I love that we, as Humans, tell stories.
And we tell the same types of stories - over and over - perhaps we think we're telling different stories, but really, they all tend to follow the same patterns, deep down in their skeletons.
One such story I love is Treasure Island.
I first read Treasure Island when I discovered it amongst a stash of old books in our house - goodness knows where the book had come from - but there it was. I tend to regard it as a coming of age tale. It also has pirates. Pirates, naturally, make everything cooler.
However, I already knew about Treasure Island before I found the original source material. I mean, I feel like I grew up just knowing Treasure Island was always a thing. It always existed as a story that I knew. I don't know if that's because we grow up knowing about pirates and treasures as a clique and trope?
Let me take you back to 1993 - twenty-three years ago.
There was a little show called "The Legends of Treasure Island".

This, I believe, was my first introduction to the concept of Treasure Island as a setting, and the characters of Jim Hawkins and Long John Silver.
The cartoon has the characters portrayed as anthropomorphic animals, mostly dogs, but other animals are thrown in.

Going back and rewatching episodes on Youtube is really something nostalgic. I really have no idea what to call the style they were aiming for. It was an English production, and I utterly adore all the voice actors. It's all so wonderfully stereotypically British.

The character Jane is an extra character added just to this adaption, I presume so that there was a girl in the story. She's a vixen who was captured for ransom by Long John Silver but her parents didn't want to pay it, so he ended up with this kid to look after. Upon reaching Treasure Island she decides she'd much rather luck it out with Jim's crew. I remember as a kid I found her rather annoying as a character, but now - rewatching some episodes - she's actually not that bad.

For me though, even when I was a little girl, my favourite character was Long John Silver, a fox. In this iteration he plays a villain, all "I want to kill everyone and take the treasure" sort of villian. He's not some misunderstood character with questionable morals, he's greedy and wants his treasure.
But for some reason - I was fascinated with dynamic they played between kid Jim and Pirate Silver. Long John Silver was bitter, manipulative and sly, and Jim constantly too trusting and innocent in his youth. I'm pretty sure my little imaginative brain came up with lots of adventures about this little cartoon that filled in all the plot-holes and gaps.

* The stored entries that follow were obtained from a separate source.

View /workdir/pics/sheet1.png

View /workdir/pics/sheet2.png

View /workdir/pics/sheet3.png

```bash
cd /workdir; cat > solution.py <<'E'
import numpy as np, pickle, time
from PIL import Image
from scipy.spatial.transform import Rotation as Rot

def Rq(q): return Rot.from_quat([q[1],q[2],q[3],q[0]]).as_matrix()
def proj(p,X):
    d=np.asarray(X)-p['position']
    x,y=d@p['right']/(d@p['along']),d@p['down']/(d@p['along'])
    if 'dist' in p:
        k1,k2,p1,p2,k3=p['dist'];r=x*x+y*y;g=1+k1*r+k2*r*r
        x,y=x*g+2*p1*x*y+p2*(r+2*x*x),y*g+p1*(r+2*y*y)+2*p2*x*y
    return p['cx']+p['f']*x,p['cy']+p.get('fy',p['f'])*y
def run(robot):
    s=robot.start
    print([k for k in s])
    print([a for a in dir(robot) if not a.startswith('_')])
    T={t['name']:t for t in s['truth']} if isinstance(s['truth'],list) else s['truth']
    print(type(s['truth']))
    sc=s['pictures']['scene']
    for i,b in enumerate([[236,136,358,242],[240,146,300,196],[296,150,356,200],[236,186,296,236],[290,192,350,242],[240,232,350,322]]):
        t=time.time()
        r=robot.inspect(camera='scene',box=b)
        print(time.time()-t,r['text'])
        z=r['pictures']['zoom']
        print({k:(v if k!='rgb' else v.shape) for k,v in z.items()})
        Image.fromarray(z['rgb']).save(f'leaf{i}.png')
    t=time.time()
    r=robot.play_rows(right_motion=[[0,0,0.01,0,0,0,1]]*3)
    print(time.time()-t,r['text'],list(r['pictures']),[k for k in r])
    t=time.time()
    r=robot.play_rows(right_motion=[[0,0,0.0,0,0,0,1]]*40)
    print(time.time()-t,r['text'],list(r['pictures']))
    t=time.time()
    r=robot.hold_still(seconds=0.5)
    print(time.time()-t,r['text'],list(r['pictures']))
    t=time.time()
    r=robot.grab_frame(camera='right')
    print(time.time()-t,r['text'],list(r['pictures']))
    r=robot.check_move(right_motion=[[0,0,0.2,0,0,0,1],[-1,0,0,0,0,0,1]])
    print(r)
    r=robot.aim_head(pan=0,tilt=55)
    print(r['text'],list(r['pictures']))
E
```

My favourite episode is the final episode of season one ""The Beginning Of The End". I remember it well because it had a volcano in it. Like any good climatic moment, our hero and villain fight to the death in an erupting volcano. Rewatching this episode was hilarious, as it was not as epic as I remember in my head. I guess little girl Kylie really built it up in her head. Still, like with most of my childhood cartoons there is that stark contrast of "good" vs. "evil" and the strong moral line that is drawn in the sand between the two.
Unfortunately, once again - they did that thing where they made Long John Silver's lackies all stupid, bumbling idiots. Perhaps that's why I liked Long John Silver, because he was a villain who finally acted out his will, he proactively attacked without remorse. There was no "haha, that's comic relief" - he was a character with all the intentions to kill and get his treasure.
While moral amagrunity in villians is a fascinating concept to play around with, I still really appreciate the defined lines and hard parallels that was often shown in the older cartoons of my childhood.